The Pain You Don't Feel
The pain you don’t feel, you can’t heal.
For some, this comes as a relief and becomes a deep-rooted strategy and orientation towards life.
Inside they say, “Let me do what I can to bury my pain, so I don’t have to feel it, so I don’t have to do the work of healing it.”
Alcohol. Substances. Fitness regiments. Relationships. Money pursuits. Fame. Political conquest. Domination. Some forms of religion and spirituality even.
All of these things and those like them have the effect of pulling us outside of ourselves and trap us in the win-lose game. We get busy trying to win (or achieve) and avoid loss. So busy that there is no time, until around the time of death, to look within.

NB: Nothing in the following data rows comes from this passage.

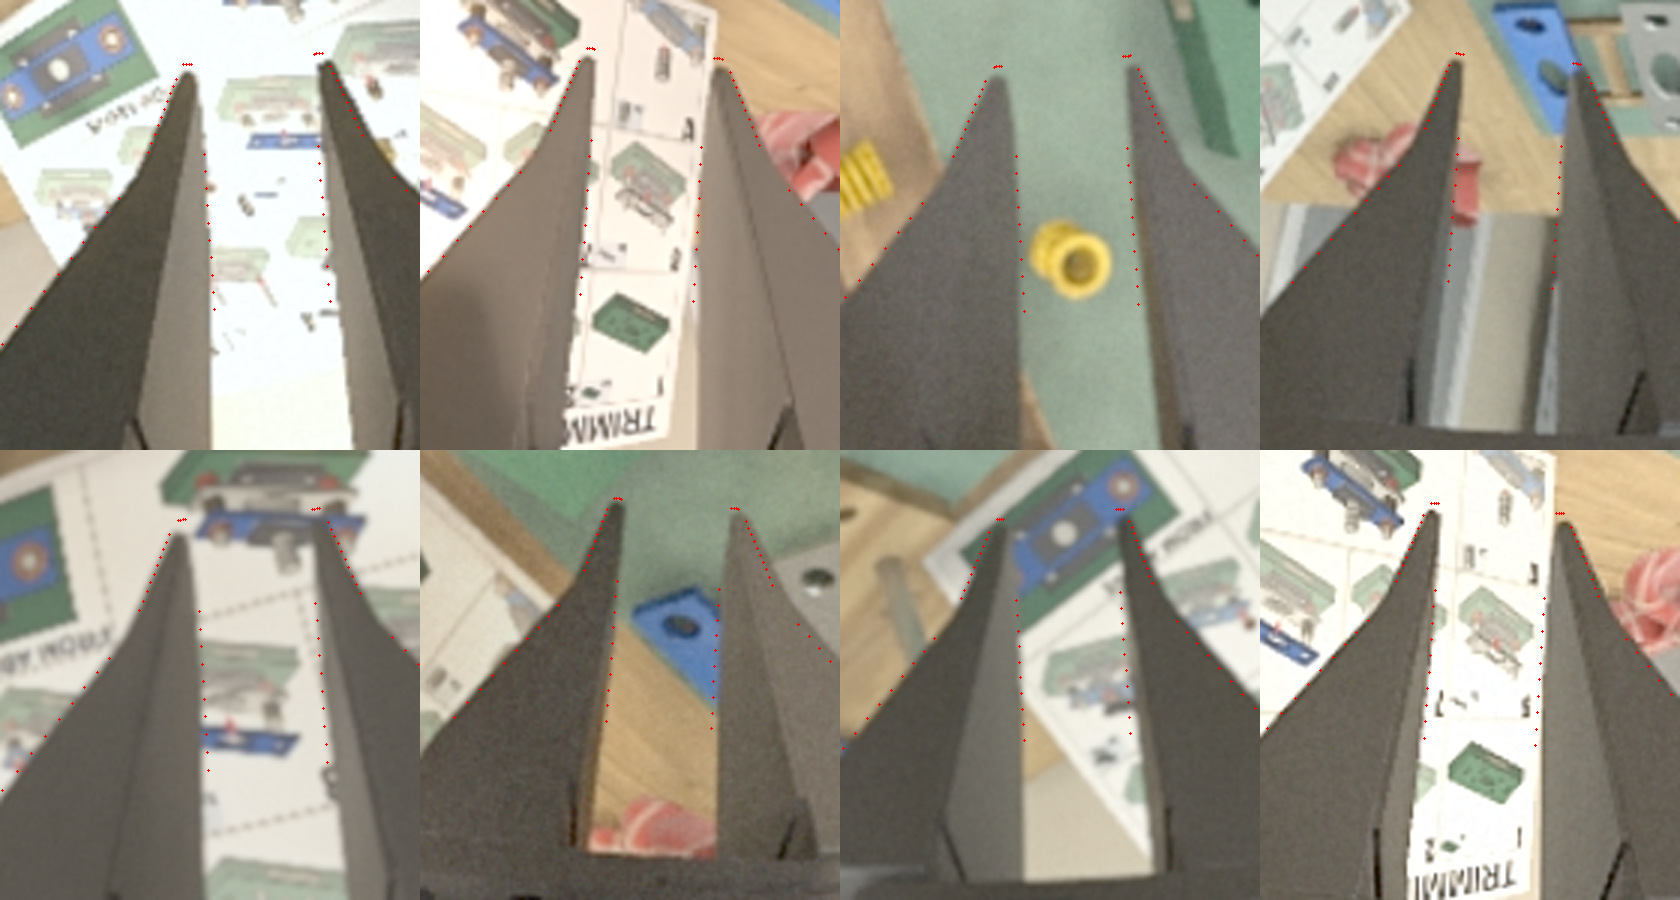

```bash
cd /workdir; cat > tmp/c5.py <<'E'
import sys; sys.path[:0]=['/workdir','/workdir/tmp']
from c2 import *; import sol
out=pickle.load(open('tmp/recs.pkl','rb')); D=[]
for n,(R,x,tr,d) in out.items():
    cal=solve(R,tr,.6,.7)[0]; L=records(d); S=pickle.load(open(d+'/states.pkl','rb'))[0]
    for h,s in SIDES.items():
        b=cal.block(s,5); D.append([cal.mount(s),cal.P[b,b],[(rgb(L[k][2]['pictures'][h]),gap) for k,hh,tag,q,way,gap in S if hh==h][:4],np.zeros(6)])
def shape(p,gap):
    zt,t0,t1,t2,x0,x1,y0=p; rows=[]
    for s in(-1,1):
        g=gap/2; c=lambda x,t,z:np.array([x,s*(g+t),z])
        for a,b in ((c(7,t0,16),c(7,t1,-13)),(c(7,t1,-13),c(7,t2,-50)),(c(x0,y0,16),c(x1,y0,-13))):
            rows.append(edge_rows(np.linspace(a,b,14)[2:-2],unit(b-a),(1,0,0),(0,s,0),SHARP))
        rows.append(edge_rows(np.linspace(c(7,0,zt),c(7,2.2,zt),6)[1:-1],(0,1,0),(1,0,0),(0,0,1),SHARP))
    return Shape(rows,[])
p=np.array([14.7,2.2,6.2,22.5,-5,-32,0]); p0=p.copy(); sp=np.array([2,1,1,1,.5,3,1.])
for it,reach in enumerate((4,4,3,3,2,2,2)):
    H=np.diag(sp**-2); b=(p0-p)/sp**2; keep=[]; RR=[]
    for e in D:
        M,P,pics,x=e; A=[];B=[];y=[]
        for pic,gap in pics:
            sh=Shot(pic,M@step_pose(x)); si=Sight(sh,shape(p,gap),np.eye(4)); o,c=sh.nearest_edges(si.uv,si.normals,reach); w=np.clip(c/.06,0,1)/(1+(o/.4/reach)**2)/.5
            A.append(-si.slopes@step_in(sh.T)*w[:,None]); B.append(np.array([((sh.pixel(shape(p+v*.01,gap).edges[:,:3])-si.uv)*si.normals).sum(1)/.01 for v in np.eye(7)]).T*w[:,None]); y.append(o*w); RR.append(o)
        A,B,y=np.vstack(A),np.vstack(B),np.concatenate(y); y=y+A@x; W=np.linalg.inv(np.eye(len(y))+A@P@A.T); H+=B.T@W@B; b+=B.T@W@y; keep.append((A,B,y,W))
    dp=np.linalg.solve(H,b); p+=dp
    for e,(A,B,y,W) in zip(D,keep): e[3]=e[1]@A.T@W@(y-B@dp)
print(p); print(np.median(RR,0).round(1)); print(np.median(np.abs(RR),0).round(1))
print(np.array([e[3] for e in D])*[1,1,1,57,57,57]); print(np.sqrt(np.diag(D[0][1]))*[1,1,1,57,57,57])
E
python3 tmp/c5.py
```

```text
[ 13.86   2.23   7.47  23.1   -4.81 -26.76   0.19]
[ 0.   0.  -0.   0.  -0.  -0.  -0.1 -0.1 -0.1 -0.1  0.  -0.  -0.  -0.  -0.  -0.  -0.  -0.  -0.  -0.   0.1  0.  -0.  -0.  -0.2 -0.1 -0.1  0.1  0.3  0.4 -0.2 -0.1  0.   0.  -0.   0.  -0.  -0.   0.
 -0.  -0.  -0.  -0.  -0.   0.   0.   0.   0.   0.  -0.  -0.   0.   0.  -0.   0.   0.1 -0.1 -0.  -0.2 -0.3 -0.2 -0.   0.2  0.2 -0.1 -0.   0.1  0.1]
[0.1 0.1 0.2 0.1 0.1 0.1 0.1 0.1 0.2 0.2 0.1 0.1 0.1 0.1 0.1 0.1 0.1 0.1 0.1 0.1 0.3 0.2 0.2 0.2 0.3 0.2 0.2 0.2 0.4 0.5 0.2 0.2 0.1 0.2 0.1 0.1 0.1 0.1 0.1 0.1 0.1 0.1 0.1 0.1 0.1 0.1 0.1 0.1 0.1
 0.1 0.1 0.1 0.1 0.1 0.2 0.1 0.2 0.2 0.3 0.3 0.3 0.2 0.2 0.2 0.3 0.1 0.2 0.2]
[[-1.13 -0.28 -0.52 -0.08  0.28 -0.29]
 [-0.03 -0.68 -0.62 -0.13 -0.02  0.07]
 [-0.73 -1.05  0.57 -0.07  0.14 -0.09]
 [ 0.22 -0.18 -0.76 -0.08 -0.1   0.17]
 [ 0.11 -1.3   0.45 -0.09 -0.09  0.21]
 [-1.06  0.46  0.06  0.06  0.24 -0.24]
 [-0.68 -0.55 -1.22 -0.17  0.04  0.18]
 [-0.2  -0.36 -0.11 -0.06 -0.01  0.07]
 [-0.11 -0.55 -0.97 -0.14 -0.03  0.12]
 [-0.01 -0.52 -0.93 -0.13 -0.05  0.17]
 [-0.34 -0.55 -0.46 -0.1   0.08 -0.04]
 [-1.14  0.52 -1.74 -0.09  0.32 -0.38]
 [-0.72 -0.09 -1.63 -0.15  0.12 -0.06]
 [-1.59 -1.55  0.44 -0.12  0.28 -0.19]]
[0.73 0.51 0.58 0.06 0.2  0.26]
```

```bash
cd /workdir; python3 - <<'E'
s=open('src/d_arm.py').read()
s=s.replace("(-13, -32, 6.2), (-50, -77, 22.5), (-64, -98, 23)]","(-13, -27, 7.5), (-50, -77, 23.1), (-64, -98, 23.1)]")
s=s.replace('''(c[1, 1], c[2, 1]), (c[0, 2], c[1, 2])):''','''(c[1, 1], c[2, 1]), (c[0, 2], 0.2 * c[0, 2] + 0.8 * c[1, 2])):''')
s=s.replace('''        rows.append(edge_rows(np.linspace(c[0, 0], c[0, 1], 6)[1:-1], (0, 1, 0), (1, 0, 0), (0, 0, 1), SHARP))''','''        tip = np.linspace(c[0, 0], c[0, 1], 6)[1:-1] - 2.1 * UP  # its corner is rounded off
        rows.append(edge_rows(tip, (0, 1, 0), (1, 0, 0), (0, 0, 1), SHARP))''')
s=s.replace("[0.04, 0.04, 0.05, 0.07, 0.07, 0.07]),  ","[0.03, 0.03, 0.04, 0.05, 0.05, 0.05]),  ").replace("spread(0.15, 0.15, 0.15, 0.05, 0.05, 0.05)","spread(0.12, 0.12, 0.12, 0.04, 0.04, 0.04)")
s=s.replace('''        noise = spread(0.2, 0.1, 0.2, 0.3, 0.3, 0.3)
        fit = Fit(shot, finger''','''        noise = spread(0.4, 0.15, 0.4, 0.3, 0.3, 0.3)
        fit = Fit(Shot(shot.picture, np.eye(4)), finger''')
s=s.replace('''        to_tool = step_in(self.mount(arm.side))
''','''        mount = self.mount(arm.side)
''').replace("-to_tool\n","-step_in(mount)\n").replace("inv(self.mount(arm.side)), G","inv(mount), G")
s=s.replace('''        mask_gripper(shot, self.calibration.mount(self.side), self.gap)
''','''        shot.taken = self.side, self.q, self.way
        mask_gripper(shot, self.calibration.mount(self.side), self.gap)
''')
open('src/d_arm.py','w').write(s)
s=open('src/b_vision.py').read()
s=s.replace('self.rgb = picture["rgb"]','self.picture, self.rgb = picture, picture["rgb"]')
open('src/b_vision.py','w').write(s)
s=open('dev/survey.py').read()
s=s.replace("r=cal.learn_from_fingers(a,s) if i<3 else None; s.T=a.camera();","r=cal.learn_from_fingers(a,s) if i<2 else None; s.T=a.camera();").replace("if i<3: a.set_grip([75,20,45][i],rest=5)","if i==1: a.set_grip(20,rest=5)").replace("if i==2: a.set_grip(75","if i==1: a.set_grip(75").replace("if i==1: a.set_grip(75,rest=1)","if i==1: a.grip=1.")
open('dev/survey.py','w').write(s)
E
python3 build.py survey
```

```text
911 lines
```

The win-lose or happy-sad game, after awhile, becomes intolerable. You sense there is more to life. You sense there is an inner world in need of attention. You tire of all the work for what amounts to a temporary high that comes, stays for awhile, and then goes… leaving you in need of more, perhaps compromising your dignity in the process.
The pain you don’t feel, you can’t heal.
For others, this becomes a mission.
First, to eliminate all the avoidance strategies pulling us outside of ourselves. We understand we must open the inner floodgates to let all that we’ve been bottling up find the light of day and path to exit.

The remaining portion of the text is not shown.